IPI’s strategy for OVCs care is based on what we call the 3 Es: Education, Enterprise and Empowerment. We believe that these three elements provide a holistic approach to providing the life skills that each individual child needs for development. Education provides the information that enables the child to get knowledge for understanding their condition. This understanding enables the child to harness skills needed to build an enterprise or enterprises that enable the child to free themselves from poverty. The enterprise provides empowerment that enables the child to create a sustainable response to the challenges of attaining self-reliance.

Amani Children’s Homes (ACHs) are a practical strategy for care of AIDS Orphans and other vulnerable children (OVCs). They are a model of response to the orphans crisis in Kenya that offers orphans a safe and secure home in which they can expect to have their living, academic, social, health, and emotional needs met through a holistic, participatory, empowerment and community-based approach. At IPI, we commit to providing love, care and support to all the children in our program, in the context of being present to and upholding the rights of every child. This home is not an orphanage (institution), and the children are not taken away from their communities. Because this home is located within the community that the orphans currently live in, it allows them to continue to attend their local school and enables them to maintain close relationships with friends and extended families.

Our first Home is known as the Kithoka Amani Children’s Home (KACH). The strategy is participatory and empowering in that the recipient is called upon to participate in her/his liberation from the challenges she/he is facing. This approach was born from the concern that most care programs for OVCs are based on a welfare approach. A welfare approach basically gives full support to a child without asking for any responsibility on the part of the beneficiary. It is a free handout that causes the recipient to depend on the donor /caregiver/benefactor.

The approach IPI proposes moves the children from a dependency syndrome mode to empowered status where they take responsibility to free themselves from the challenges they face. This is a participatory process for the liberation of their minds to see the opportunities around them and help to make profitable such opportunities.

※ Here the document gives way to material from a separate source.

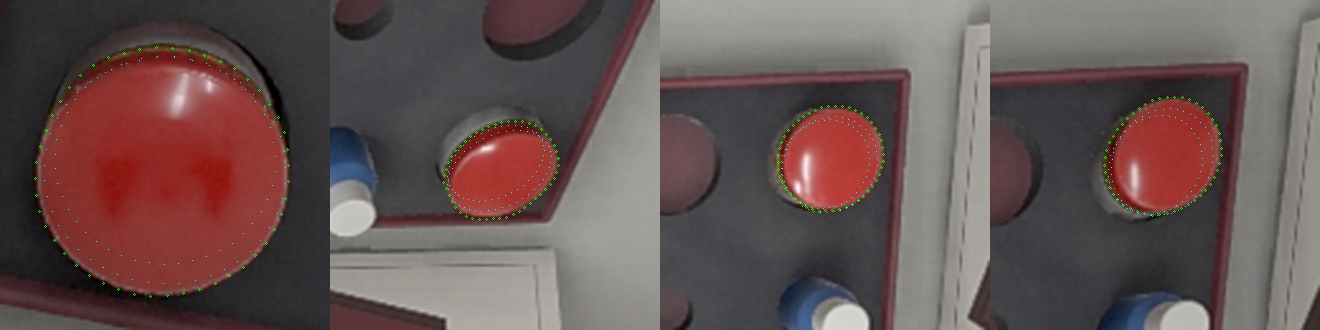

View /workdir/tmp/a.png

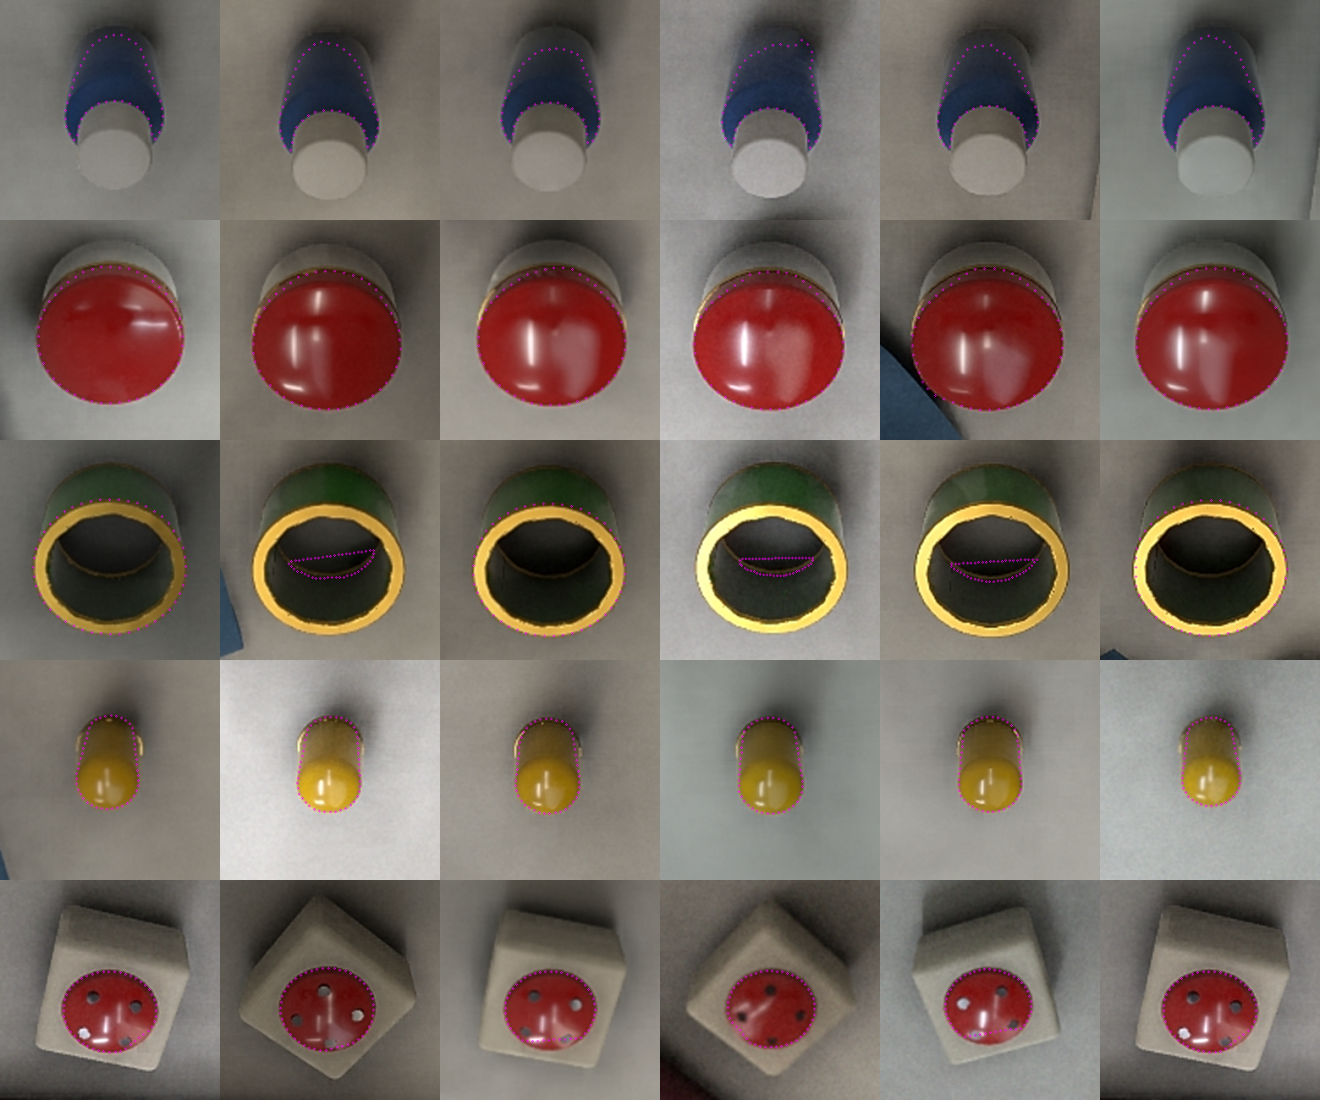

Orphans and Vulnerable Children Support Program was started in 2003 and has to date supported over 1500 children. We have over 20 who have completed or are pursuing higher education around the world, 40 in middle level colleges and high school and many more in primary school.

IPI is also creating an avenue for the empowerment of women and youth to acquire skills, employment, access development opportunities and build resilience as a means of securing dignity for their lives and that of their families. We are convinced that if homes can be a safe and conducive place for every child; the menace that is of our children growing up in our streets like scavengers will be permanently addressed. The task of ‘rehabilitating’ our homes and caring for orphans at KACH is enormous and can only be achieved through combined efforts of all stakeholders.

The purpose of this proposal is to appeal to you as a stakeholder in the lives of the children in Meru County, to support us with funds, sponsorships, scholarships or donations to enable us continue giving quality services to the needy children. We are committed to giving them the best education for enterprise and empowerment.

Target

Our goal is to raise 4 million Kshs. specifically for the orphans and vulnerable children’s education fund and upkeep of the children at KACH. Previously we have had support largely from international donors, however, in the spirit of becoming self-reliant, we are more and more looking for support locally. In addition to this target, we have in place mechanisms to raise 10 million Kshs. from our diverse projects such as a jewelry-making; carbro manufacturing; making stabilized soil blocks; farm produce; animal husbandry; weaving; trainings in ICT, tailoring, catering & events management; and hosting volunteers, interns & guests.